Differential Diagnosis for a 9-year-old with a Volar Aspect of the Pisiform Fracture
- Single most likely diagnosis:
- Fracture of the forearm (specifically, a fracture involving the pisiform bone or the surrounding area): This is the most likely diagnosis given the patient's history of a fall onto her left forearm and the reported pain from the wrist to the elbow. The mechanism of injury and the location of the pain are consistent with a fracture.
- Other Likely diagnoses:
- Sprain or strain of the forearm or wrist: Although the patient reports a fracture, it's possible that the injury could be a severe sprain or strain, especially if the pain is not localized to a specific area.
- Contusion of the forearm or wrist: A contusion could also be a possibility, given the mechanism of injury and the reported pain.
- Do Not Miss (ddxs that may not be likely, but would be deadly if missed.):
- Compartment syndrome: Although less likely, compartment syndrome is a serious condition that can occur after a fracture or severe injury to the forearm. It's essential to monitor for signs of compartment syndrome, such as increasing pain, pallor, paresthesia, poikilothermia, and pulselessness.

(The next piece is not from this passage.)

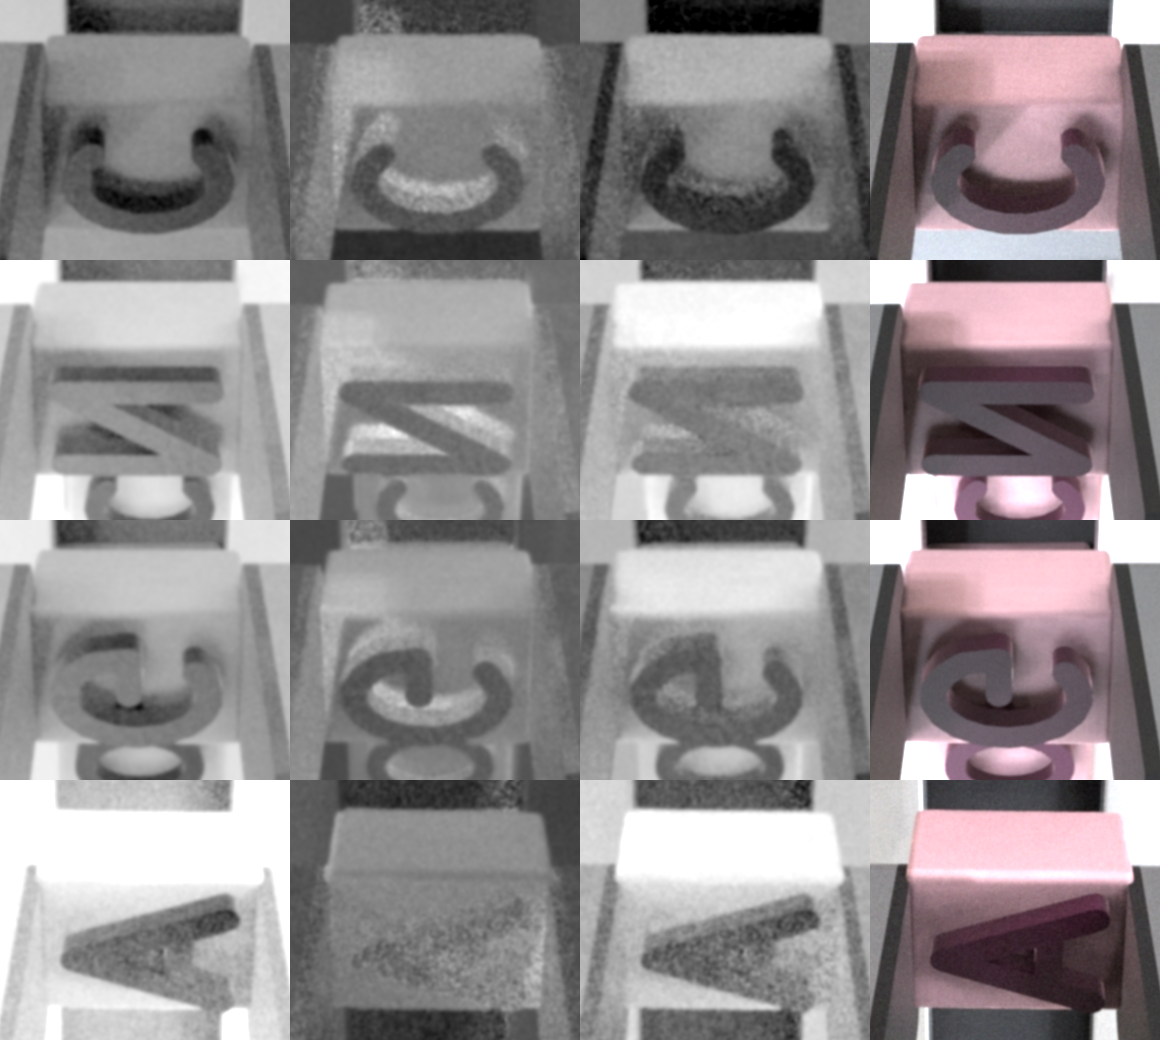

- Vascular injury: A vascular injury, such as a brachial artery injury, could occur with a forearm fracture and is a potentially life-threatening condition.
- Rare diagnoses:
- Osteochondritis dissecans: This is a rare condition where a piece of cartilage and bone becomes detached from the surrounding bone, which could potentially occur in the forearm or wrist.
- Pathological fracture: Although rare, a pathological fracture could occur if the patient has an underlying bone condition, such as osteogenesis imperfecta or a bone cyst.